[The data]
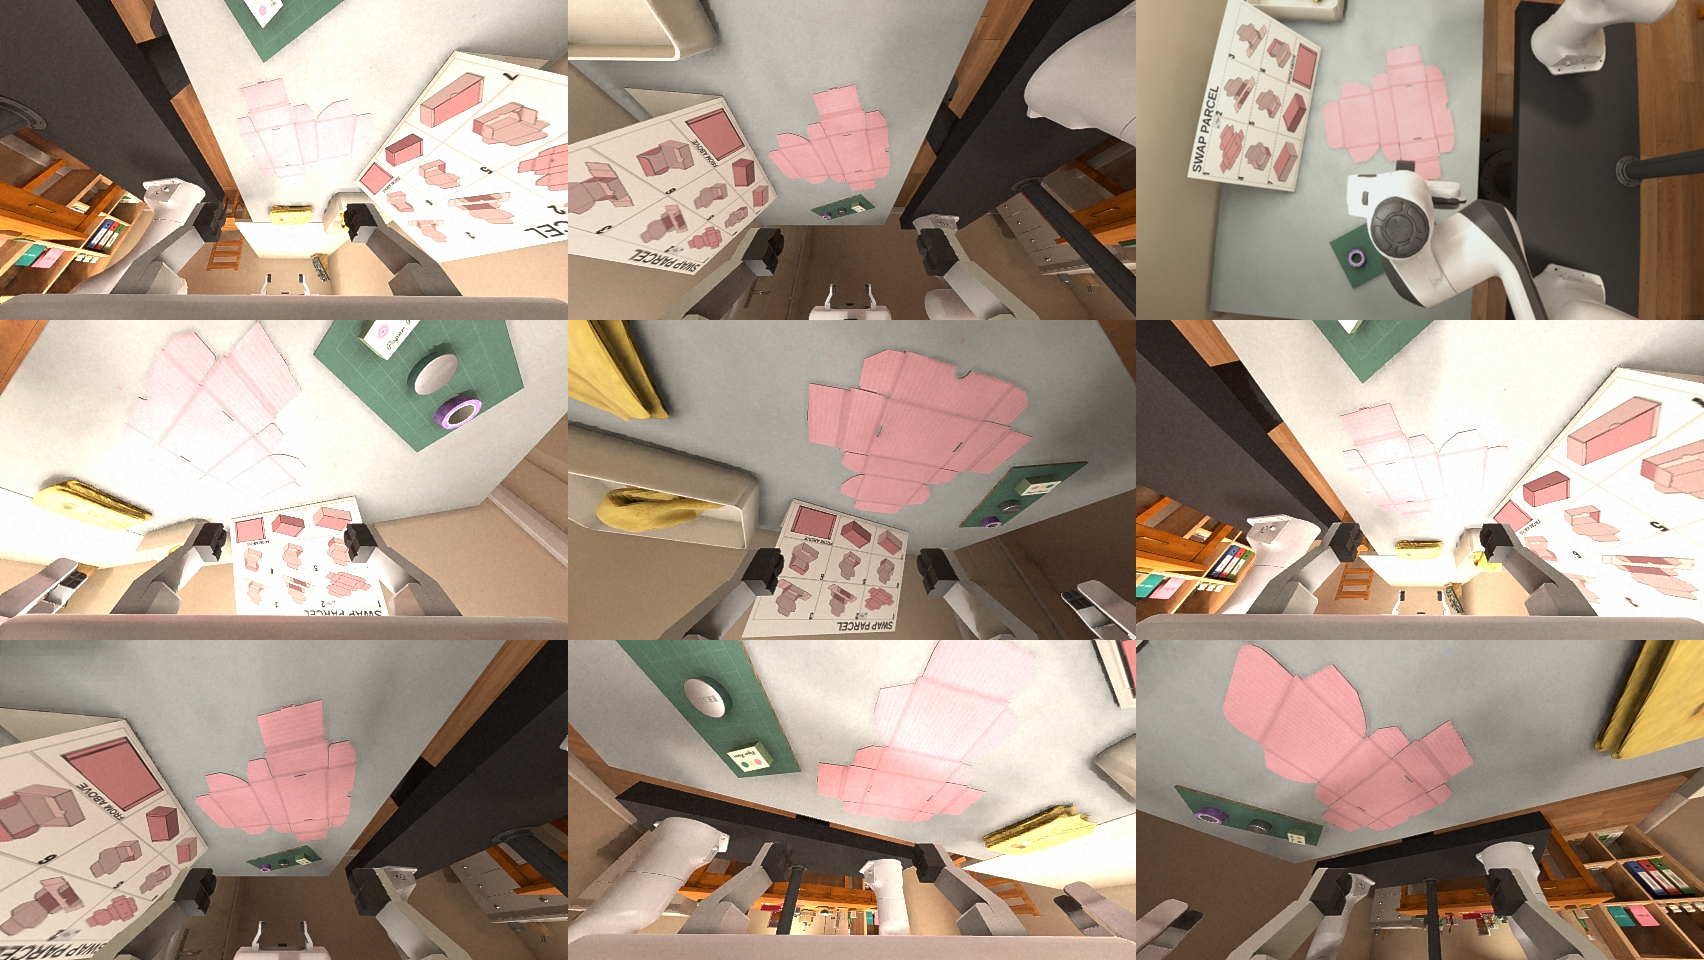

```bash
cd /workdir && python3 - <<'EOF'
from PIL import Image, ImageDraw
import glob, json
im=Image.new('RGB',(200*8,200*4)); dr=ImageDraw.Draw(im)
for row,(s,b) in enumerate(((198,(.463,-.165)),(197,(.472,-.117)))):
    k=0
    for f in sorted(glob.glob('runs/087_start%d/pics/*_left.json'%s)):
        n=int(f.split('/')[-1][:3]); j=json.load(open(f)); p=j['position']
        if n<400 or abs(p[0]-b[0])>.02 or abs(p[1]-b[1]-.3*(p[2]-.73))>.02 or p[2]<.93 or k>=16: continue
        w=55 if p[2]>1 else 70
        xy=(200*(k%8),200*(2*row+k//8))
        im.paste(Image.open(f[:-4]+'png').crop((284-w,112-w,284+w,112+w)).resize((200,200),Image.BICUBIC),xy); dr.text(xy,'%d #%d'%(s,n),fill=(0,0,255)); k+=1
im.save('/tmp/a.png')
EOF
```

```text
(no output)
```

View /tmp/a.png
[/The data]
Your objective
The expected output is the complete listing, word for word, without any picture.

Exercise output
```bash
cd /workdir && python3 - <<'EOF'
from PIL import Image, ImageDraw
import glob, json
im=Image.new('RGB',(200*8,200*4)); dr=ImageDraw.Draw(im)
for row,(s,b) in enumerate(((198,(.463,-.165)),(197,(.472,-.117)))):
    k=0
    for f in sorted(glob.glob('runs/087_start%d/pics/*_left.json'%s)):
        n=int(f.split('/')[-1][:3]); j=json.load(open(f)); p=j['position']
        if n<400 or abs(p[0]-b[0])>.02 or abs(p[1]-b[1]-.3*(p[2]-.73))>.02 or p[2]<.93 or k>=16: continue
        w=55 if p[2]>1 else 70
        xy=(200*(k%8),200*(2*row+k//8))
        im.paste(Image.open(f[:-4]+'png').crop((284-w,112-w,284+w,112+w)).resize((200,200),Image.BICUBIC),xy); dr.text(xy,'%d #%d'%(s,n),fill=(0,0,255)); k+=1
im.save('/tmp/a.png')
EOF
```

```text
(no output)
```

View /tmp/a.png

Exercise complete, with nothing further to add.